McElroy: No, my background is in old-fashioned hand-working methods—my MFA is in graphics. At the time, that meant printmaking and graphic design without computers. I still love that kind of work. In 2017, I had a pretty rough year, because I lost both my brother and my mother. But before that happened, I had been thinking about my brother and about living and dying, what that meant, and how that could be represented. I was thinking about how ephemeral life is and how light diffuses and focuses. I wanted to make things that were lit from within. In making these pieces, I taught myself how to use electronics and wire up LED lights, I made the frames, and created these layered paper pieces that had fragments of images that would be seen with light behind it. I really wanted what I got, which was difficult-to-discern images that go in and out of focus, depending on the climate and the air in the room. That’s where my interest in this kind of thing started—it was thinking about how light works.

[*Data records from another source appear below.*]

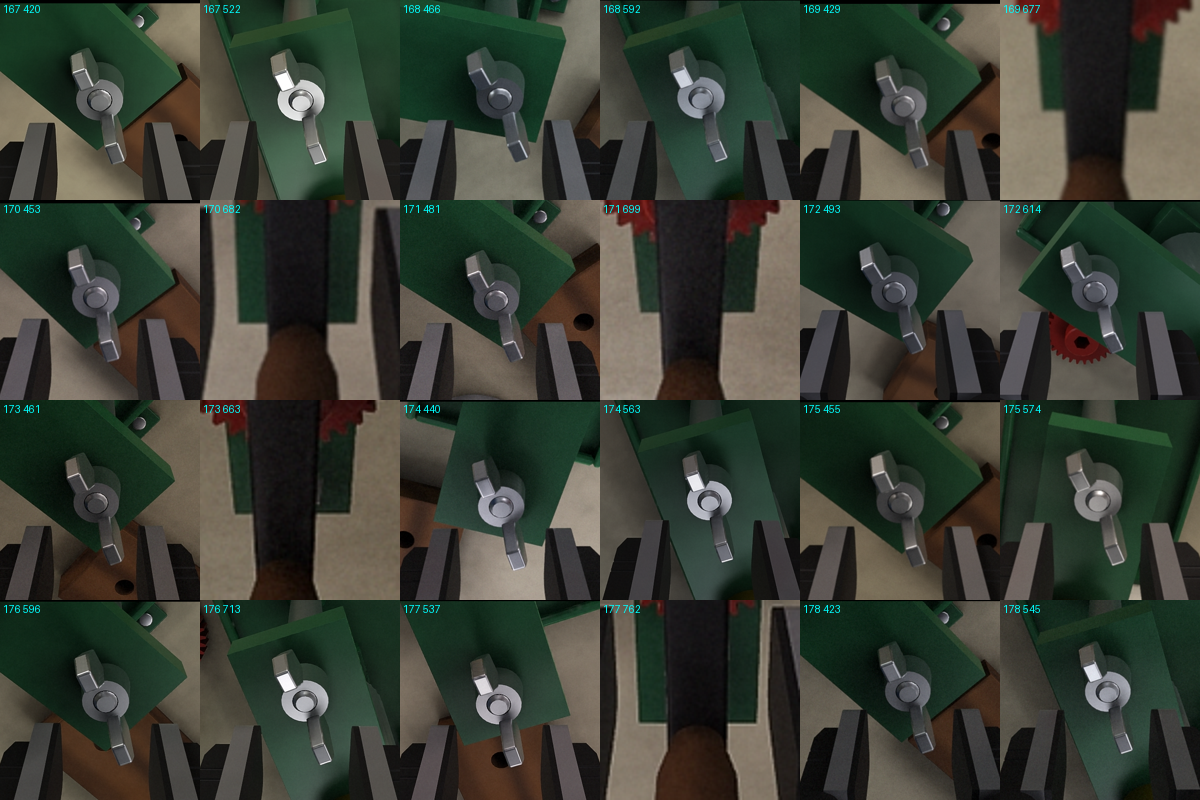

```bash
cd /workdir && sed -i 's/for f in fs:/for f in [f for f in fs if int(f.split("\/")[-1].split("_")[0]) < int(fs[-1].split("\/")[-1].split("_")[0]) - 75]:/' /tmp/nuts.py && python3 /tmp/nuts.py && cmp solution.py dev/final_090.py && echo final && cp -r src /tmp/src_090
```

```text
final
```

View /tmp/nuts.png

BB: You created this show right before the COVID-19 pandemic. Do the past two years give you a new perspective? Did the pandemic change your approach to making art?

McElroy: Yes and no. I don't think the pandemic is responsible for the shift in my interests. But I can see how the necessity to isolate has made my thoughts turn inward. The pandemic also requires and continues to require a lot of courage and resilience; that, too, has changed the way we think about everything in some way. The pandemic has made me think a lot about how we fill ourselves up with energy, and how we recognize when we’re depleted, and then we refill ourselves and establish our own sense of kindness and empathy towards ourselves and other people. I don't think that's literally in my work, but it's in my practice.

BB: How does your work as an artist influence your role as a professor?

McElroy: It's vital. I think any professor would say that if they're not engaged in their field, they can't be a good teacher. I talk pretty directly to students about how we maintain the things we love under these circumstances. I have to assume that the students love making art as much as I do. How do we sustain that? So, I developed some ways of keeping on that worked for me, and I talk to the students about it. Right now, I'm teaching the senior project class, which is the capstone for all our majors. We're having a lot of one-on-one conversations, and with many of them I reference to my own experiences as an artist. With art, you impart your thinking – you communicate a feeling, an idea, a question. But to do that, the artist has to assume that there will be someone looking at this one day and speak to that person. For me, the process of communication through visual means involves a combination of intellect and instinct.

BB: What do you hope people glean from the show?

McElroy: I hope they are intrigued by the stories being told. I hope there will be something they take away and think about again. I hope they feel like they entered a moment in the dream world.